Occasionally the conflict between “what we stand for” and “what we do” has been forthrightly addressed. One distinguished scholar who undertook the task at hand was Hans Morgenthau, a founder of realist international relations theory. In a classic study published in 1964 in the glow of Camelot, Morgenthau developed the standard view that the U.S. has a “transcendent purpose”: establishing peace and freedom at home and indeed everywhere, since “the arena within which the United States must defend and promote its purpose has become world-wide.” But as a scrupulous scholar, he also recognized that the historical record was radically inconsistent with that “transcendent purpose.”

We should not be misled by that discrepancy, advised Morgenthau; we should not “confound the abuse of reality with reality itself.” Reality is the unachieved “national purpose” revealed by “the evidence of history as our minds reflect it.” What actually happened was merely the “abuse of reality.”

The release of the torture memos led others to recognize the problem. In the New York Times, columnist Roger Cohen reviewed a new book, The Myth of American Exceptionalism, by British journalist Geoffrey Hodgson, who concludes that the U.S. is “just one great, but imperfect, country among others.” Cohen agrees that the evidence supports Hodgson’s judgment, but nonetheless regards as fundamentally mistaken Hodgson’s failure to understand that “America was born as an idea, and so it has to carry that idea forward.” The American idea is revealed in the country’s birth as a “city on a hill,” an “inspirational notion” that resides “deep in the American psyche,” and by “the distinctive spirit of American individualism and enterprise” demonstrated in the Western expansion. Hodgson’s error, it seems, is that he is keeping to “the distortions of the American idea,” “the abuse of reality.”

Let us then turn to “reality itself”: the “idea” of America from its earliest days.

“Come Over and Help Us”

The inspirational phrase “city on a hill” was coined by John Winthrop in 1630, borrowing from the Gospels, and outlining the glorious future of a new nation “ordained by God.” One year earlier his Massachusetts Bay Colony created its Great Seal. It depicted an Indian with a scroll coming out of his mouth. On that scroll are the words “Come over and help us.” The British colonists were thus pictured as benevolent humanists, responding to the pleas of the miserable natives to be rescued from their bitter pagan fate.

The Great Seal is, in fact, a graphic representation of “the idea of America,” from its birth. It should be exhumed from the depths of the psyche and displayed on the walls of every classroom. It should certainly appear in the background of all of the Kim Il-Sung-style worship of that savage murderer and torturer Ronald Reagan, who blissfully described himself as the leader of a “shining city on the hill,” while orchestrating some of the more ghastly crimes of his years in office, notoriously in Central America but elsewhere as well.

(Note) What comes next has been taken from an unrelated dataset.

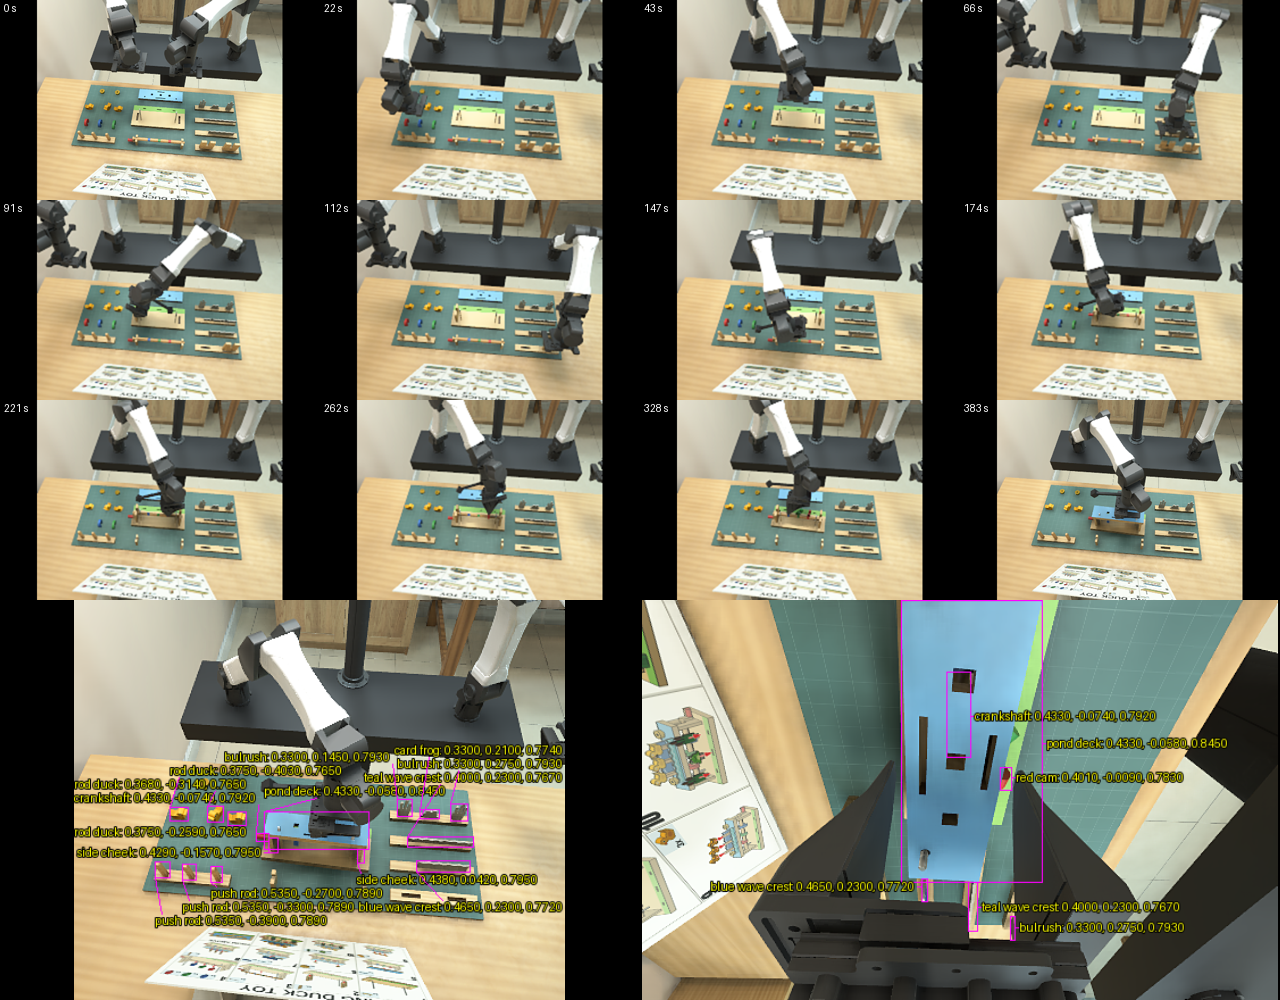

The Great Seal was an early proclamation of “humanitarian intervention,” to use the currently fashionable phrase. As has commonly been the case since, the “humanitarian intervention” led to a catastrophe for the alleged beneficiaries. The first Secretary of War, General Henry Knox, described “the utter extirpation of all the Indians in most populous parts of the Union” by means “more destructive to the Indian natives than the conduct of the conquerors of Mexico and Peru.”

Long after his own significant contributions to the process were past, John Quincy Adams deplored the fate of “that hapless race of native Americans, which we are exterminating with such merciless and perfidious cruelty among the heinous sins of this nation, for which I believe God will one day bring [it] to judgement.” The “merciless and perfidious cruelty” continued until “the West was won.” Instead of God’s judgment, the heinous sins today bring only praise for the fulfillment of the American “idea.”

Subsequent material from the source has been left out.